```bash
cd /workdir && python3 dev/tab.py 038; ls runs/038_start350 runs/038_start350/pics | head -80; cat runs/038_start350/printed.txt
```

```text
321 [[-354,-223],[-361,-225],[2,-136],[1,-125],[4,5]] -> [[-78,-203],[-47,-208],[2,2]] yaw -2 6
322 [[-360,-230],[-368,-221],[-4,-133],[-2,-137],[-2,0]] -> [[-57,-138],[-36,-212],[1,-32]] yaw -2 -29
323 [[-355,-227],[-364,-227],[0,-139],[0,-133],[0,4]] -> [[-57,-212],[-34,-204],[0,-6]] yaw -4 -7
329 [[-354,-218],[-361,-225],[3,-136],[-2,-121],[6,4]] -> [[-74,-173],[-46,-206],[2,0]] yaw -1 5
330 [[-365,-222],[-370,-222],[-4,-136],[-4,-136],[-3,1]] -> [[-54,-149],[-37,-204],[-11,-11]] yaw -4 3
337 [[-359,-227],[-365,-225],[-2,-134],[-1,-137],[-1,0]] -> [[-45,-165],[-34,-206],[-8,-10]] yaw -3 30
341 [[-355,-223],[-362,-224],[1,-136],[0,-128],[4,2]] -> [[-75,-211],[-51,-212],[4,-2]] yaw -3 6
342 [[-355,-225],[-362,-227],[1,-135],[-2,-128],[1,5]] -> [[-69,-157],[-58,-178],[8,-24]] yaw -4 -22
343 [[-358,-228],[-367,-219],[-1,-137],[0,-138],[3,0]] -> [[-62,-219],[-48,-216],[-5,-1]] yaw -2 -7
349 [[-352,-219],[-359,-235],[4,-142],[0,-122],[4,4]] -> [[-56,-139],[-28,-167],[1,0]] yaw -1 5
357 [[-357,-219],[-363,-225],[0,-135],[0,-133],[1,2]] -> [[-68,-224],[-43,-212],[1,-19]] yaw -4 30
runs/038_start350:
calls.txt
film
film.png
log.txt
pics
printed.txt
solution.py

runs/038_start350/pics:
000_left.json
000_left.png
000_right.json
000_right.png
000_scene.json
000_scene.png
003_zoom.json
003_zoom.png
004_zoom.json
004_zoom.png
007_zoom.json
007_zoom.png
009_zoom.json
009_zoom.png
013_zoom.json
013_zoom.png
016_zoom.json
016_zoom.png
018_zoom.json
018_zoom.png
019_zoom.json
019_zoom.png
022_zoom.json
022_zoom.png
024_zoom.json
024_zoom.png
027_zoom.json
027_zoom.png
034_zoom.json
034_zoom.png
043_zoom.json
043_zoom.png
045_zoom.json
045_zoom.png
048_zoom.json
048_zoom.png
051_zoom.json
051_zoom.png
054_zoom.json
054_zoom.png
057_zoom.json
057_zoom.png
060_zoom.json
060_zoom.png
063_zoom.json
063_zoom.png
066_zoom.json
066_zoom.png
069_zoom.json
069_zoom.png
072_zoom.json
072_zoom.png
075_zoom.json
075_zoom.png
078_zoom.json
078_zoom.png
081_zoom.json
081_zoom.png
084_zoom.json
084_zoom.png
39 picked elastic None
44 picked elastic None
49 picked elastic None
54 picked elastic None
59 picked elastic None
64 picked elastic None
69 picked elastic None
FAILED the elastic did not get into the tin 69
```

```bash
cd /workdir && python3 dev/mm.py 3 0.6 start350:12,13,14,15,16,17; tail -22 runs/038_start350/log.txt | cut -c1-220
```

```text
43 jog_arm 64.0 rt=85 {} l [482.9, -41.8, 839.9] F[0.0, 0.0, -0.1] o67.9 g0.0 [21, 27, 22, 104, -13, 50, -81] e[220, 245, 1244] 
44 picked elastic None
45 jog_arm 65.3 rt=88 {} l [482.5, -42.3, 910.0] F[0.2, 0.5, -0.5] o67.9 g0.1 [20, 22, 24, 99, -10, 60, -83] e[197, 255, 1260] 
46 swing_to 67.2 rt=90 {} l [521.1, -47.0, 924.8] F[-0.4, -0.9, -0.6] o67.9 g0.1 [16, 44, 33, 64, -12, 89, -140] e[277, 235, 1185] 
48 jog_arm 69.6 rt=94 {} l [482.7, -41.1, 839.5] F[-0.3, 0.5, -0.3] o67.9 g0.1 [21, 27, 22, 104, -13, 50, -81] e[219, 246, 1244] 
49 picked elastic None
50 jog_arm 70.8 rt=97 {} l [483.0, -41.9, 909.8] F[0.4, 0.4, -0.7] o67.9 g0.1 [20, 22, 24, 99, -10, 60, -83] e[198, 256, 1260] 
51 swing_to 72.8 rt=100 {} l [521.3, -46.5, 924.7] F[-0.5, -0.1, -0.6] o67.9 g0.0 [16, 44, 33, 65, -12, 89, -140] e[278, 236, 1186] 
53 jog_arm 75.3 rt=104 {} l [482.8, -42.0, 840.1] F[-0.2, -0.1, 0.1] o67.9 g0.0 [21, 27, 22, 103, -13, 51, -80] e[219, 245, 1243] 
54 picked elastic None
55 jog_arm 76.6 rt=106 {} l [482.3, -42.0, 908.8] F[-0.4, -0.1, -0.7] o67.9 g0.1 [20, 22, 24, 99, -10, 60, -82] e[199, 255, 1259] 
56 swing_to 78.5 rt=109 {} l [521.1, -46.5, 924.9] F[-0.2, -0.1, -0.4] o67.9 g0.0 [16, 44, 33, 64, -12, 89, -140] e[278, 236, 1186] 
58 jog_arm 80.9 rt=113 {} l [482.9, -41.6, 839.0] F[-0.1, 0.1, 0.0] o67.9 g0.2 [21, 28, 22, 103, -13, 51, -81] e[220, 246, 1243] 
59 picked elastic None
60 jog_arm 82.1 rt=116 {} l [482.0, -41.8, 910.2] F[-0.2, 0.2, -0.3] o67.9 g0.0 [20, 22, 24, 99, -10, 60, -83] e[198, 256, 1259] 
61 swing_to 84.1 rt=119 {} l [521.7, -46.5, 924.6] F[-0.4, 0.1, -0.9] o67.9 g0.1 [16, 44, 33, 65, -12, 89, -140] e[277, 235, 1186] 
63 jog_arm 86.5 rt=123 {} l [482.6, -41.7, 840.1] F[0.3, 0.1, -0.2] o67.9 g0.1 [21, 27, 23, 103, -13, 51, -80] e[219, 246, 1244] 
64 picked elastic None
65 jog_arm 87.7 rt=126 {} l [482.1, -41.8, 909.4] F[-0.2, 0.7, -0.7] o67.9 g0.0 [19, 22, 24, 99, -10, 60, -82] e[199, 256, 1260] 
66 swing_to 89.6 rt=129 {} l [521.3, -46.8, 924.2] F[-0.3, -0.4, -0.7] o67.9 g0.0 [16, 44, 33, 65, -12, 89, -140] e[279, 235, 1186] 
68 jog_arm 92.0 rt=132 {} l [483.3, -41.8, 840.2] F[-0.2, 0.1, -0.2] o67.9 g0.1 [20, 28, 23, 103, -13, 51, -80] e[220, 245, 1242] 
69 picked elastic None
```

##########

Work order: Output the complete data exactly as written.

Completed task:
```bash
cd /workdir && python3 dev/tab.py 038; ls runs/038_start350 runs/038_start350/pics | head -80; cat runs/038_start350/printed.txt
```

```text
321 [[-354,-223],[-361,-225],[2,-136],[1,-125],[4,5]] -> [[-78,-203],[-47,-208],[2,2]] yaw -2 6
322 [[-360,-230],[-368,-221],[-4,-133],[-2,-137],[-2,0]] -> [[-57,-138],[-36,-212],[1,-32]] yaw -2 -29
323 [[-355,-227],[-364,-227],[0,-139],[0,-133],[0,4]] -> [[-57,-212],[-34,-204],[0,-6]] yaw -4 -7
329 [[-354,-218],[-361,-225],[3,-136],[-2,-121],[6,4]] -> [[-74,-173],[-46,-206],[2,0]] yaw -1 5
330 [[-365,-222],[-370,-222],[-4,-136],[-4,-136],[-3,1]] -> [[-54,-149],[-37,-204],[-11,-11]] yaw -4 3
337 [[-359,-227],[-365,-225],[-2,-134],[-1,-137],[-1,0]] -> [[-45,-165],[-34,-206],[-8,-10]] yaw -3 30
341 [[-355,-223],[-362,-224],[1,-136],[0,-128],[4,2]] -> [[-75,-211],[-51,-212],[4,-2]] yaw -3 6
342 [[-355,-225],[-362,-227],[1,-135],[-2,-128],[1,5]] -> [[-69,-157],[-58,-178],[8,-24]] yaw -4 -22
343 [[-358,-228],[-367,-219],[-1,-137],[0,-138],[3,0]] -> [[-62,-219],[-48,-216],[-5,-1]] yaw -2 -7
349 [[-352,-219],[-359,-235],[4,-142],[0,-122],[4,4]] -> [[-56,-139],[-28,-167],[1,0]] yaw -1 5
357 [[-357,-219],[-363,-225],[0,-135],[0,-133],[1,2]] -> [[-68,-224],[-43,-212],[1,-19]] yaw -4 30
runs/038_start350:
calls.txt
film
film.png
log.txt
pics
printed.txt
solution.py

runs/038_start350/pics:
000_left.json
000_left.png
000_right.json
000_right.png
000_scene.json
000_scene.png
003_zoom.json
003_zoom.png
004_zoom.json
004_zoom.png
007_zoom.json
007_zoom.png
009_zoom.json
009_zoom.png
013_zoom.json
013_zoom.png
016_zoom.json
016_zoom.png
018_zoom.json
018_zoom.png
019_zoom.json
019_zoom.png
022_zoom.json
022_zoom.png
024_zoom.json
024_zoom.png
027_zoom.json
027_zoom.png
034_zoom.json
034_zoom.png
043_zoom.json
043_zoom.png
045_zoom.json
045_zoom.png
048_zoom.json
048_zoom.png
051_zoom.json
051_zoom.png
054_zoom.json
054_zoom.png
057_zoom.json
057_zoom.png
060_zoom.json
060_zoom.png
063_zoom.json
063_zoom.png
066_zoom.json
066_zoom.png
069_zoom.json
069_zoom.png
072_zoom.json
072_zoom.png
075_zoom.json
075_zoom.png
078_zoom.json
078_zoom.png
081_zoom.json
081_zoom.png
084_zoom.json
084_zoom.png
39 picked elastic None
44 picked elastic None
49 picked elastic None
54 picked elastic None
59 picked elastic None
64 picked elastic None
69 picked elastic None
FAILED the elastic did not get into the tin 69
```

```bash
cd /workdir && python3 dev/mm.py 3 0.6 start350:12,13,14,15,16,17; tail -22 runs/038_start350/log.txt | cut -c1-220
```

```text
43 jog_arm 64.0 rt=85 {} l [482.9, -41.8, 839.9] F[0.0, 0.0, -0.1] o67.9 g0.0 [21, 27, 22, 104, -13, 50, -81] e[220, 245, 1244] 
44 picked elastic None
45 jog_arm 65.3 rt=88 {} l [482.5, -42.3, 910.0] F[0.2, 0.5, -0.5] o67.9 g0.1 [20, 22, 24, 99, -10, 60, -83] e[197, 255, 1260] 
46 swing_to 67.2 rt=90 {} l [521.1, -47.0, 924.8] F[-0.4, -0.9, -0.6] o67.9 g0.1 [16, 44, 33, 64, -12, 89, -140] e[277, 235, 1185] 
48 jog_arm 69.6 rt=94 {} l [482.7, -41.1, 839.5] F[-0.3, 0.5, -0.3] o67.9 g0.1 [21, 27, 22, 104, -13, 50, -81] e[219, 246, 1244] 
49 picked elastic None
50 jog_arm 70.8 rt=97 {} l [483.0, -41.9, 909.8] F[0.4, 0.4, -0.7] o67.9 g0.1 [20, 22, 24, 99, -10, 60, -83] e[198, 256, 1260] 
51 swing_to 72.8 rt=100 {} l [521.3, -46.5, 924.7] F[-0.5, -0.1, -0.6] o67.9 g0.0 [16, 44, 33, 65, -12, 89, -140] e[278, 236, 1186] 
53 jog_arm 75.3 rt=104 {} l [482.8, -42.0, 840.1] F[-0.2, -0.1, 0.1] o67.9 g0.0 [21, 27, 22, 103, -13, 51, -80] e[219, 245, 1243] 
54 picked elastic None
55 jog_arm 76.6 rt=106 {} l [482.3, -42.0, 908.8] F[-0.4, -0.1, -0.7] o67.9 g0.1 [20, 22, 24, 99, -10, 60, -82] e[199, 255, 1259] 
56 swing_to 78.5 rt=109 {} l [521.1, -46.5, 924.9] F[-0.2, -0.1, -0.4] o67.9 g0.0 [16, 44, 33, 64, -12, 89, -140] e[278, 236, 1186] 
58 jog_arm 80.9 rt=113 {} l [482.9, -41.6, 839.0] F[-0.1, 0.1, 0.0] o67.9 g0.2 [21, 28, 22, 103, -13, 51, -81] e[220, 246, 1243] 
59 picked elastic None
60 jog_arm 82.1 rt=116 {} l [482.0, -41.8, 910.2] F[-0.2, 0.2, -0.3] o67.9 g0.0 [20, 22, 24, 99, -10, 60, -83] e[198, 256, 1259] 
61 swing_to 84.1 rt=119 {} l [521.7, -46.5, 924.6] F[-0.4, 0.1, -0.9] o67.9 g0.1 [16, 44, 33, 65, -12, 89, -140] e[277, 235, 1186] 
63 jog_arm 86.5 rt=123 {} l [482.6, -41.7, 840.1] F[0.3, 0.1, -0.2] o67.9 g0.1 [21, 27, 23, 103, -13, 51, -80] e[219, 246, 1244] 
64 picked elastic None
65 jog_arm 87.7 rt=126 {} l [482.1, -41.8, 909.4] F[-0.2, 0.7, -0.7] o67.9 g0.0 [19, 22, 24, 99, -10, 60, -82] e[199, 256, 1260] 
66 swing_to 89.6 rt=129 {} l [521.3, -46.8, 924.2] F[-0.3, -0.4, -0.7] o67.9 g0.0 [16, 44, 33, 65, -12, 89, -140] e[279, 235, 1186] 
68 jog_arm 92.0 rt=132 {} l [483.3, -41.8, 840.2] F[-0.2, 0.1, -0.2] o67.9 g0.1 [20, 28, 23, 103, -13, 51, -80] e[220, 245, 1242] 
69 picked elastic None
```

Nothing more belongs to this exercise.